Many of the commenters on the original post pointed out the irresponsibility of the author, who combined various experiences (some not her own) to create the vignette. It’s all very hazy and told in the second person to pull the reader into the gray area she has created. There are some details missing. Was the guy as drunk as she was? She implicitly blames him by mentioning she “passed out” for a moment…was he similarly intoxicated and therefore, by the same logic, not fully responsible for his actions either? At some points she mentions he’s “twice [her] size,” giving the impression of physical powerlessness; at others, she mentions giving “a little into the act,” giving the impression she responded somewhat positively to his actions. Lots of gray here. Everyone who reads that story will fall somewhere along the gray spectrum, in subtly varying degrees toward the black or the white.

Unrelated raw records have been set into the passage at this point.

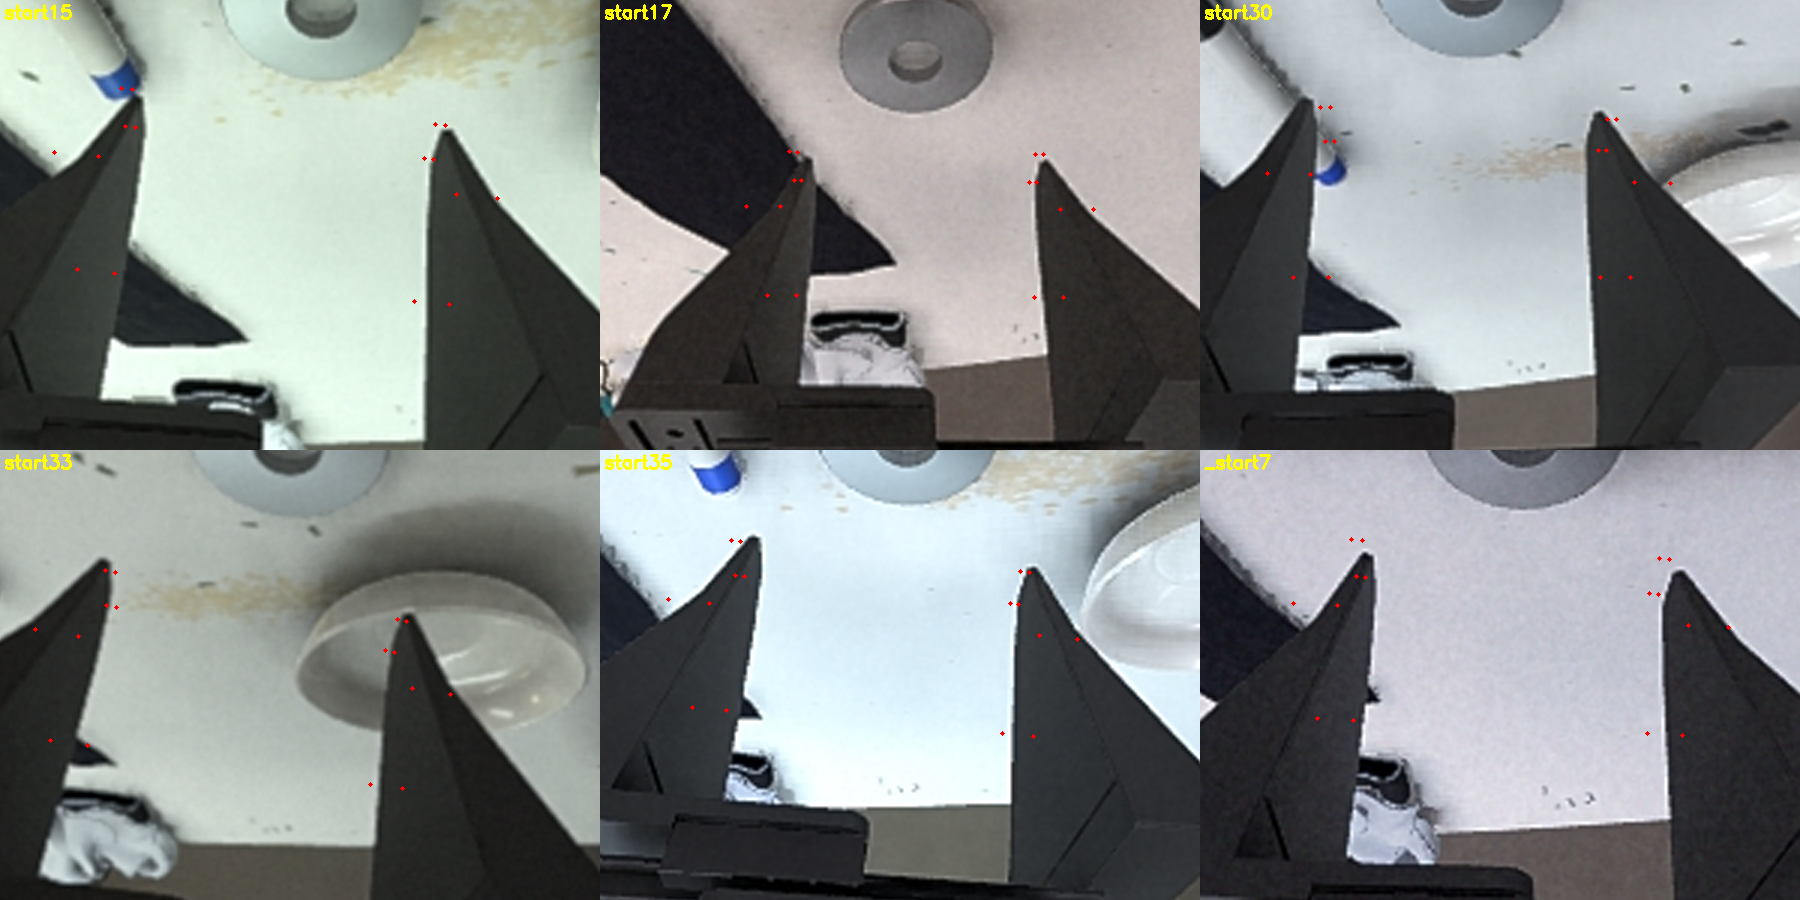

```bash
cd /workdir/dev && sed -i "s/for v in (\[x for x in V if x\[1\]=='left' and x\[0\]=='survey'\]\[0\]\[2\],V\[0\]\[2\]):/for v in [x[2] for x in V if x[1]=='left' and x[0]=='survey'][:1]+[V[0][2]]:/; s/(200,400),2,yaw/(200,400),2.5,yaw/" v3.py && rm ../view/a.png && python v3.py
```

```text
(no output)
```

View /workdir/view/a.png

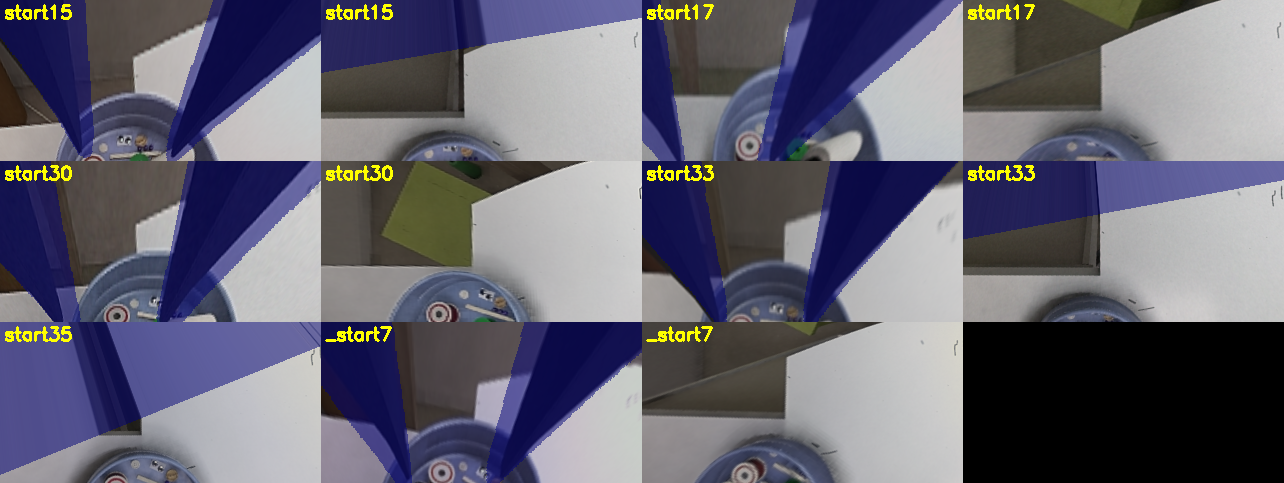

Sure, in an ideal, black & white-only world, a man would assume a woman’s answer is “no” unless he explicitly hears otherwise. But the truth is, that rarely happens. There is still a weird unspoken battle in most casual sexual encounters, with the man somewhat following his biological/societal need to go for the notch and the woman somewhat following societal pressure to protect her virtue. What happens on the way to “victory” is usually very subjective and open to interpretation. As the story shows, not even the people participating can always decide what, exactly, went down, and just how gray it was.

That was her whole point, right? There is no good answer.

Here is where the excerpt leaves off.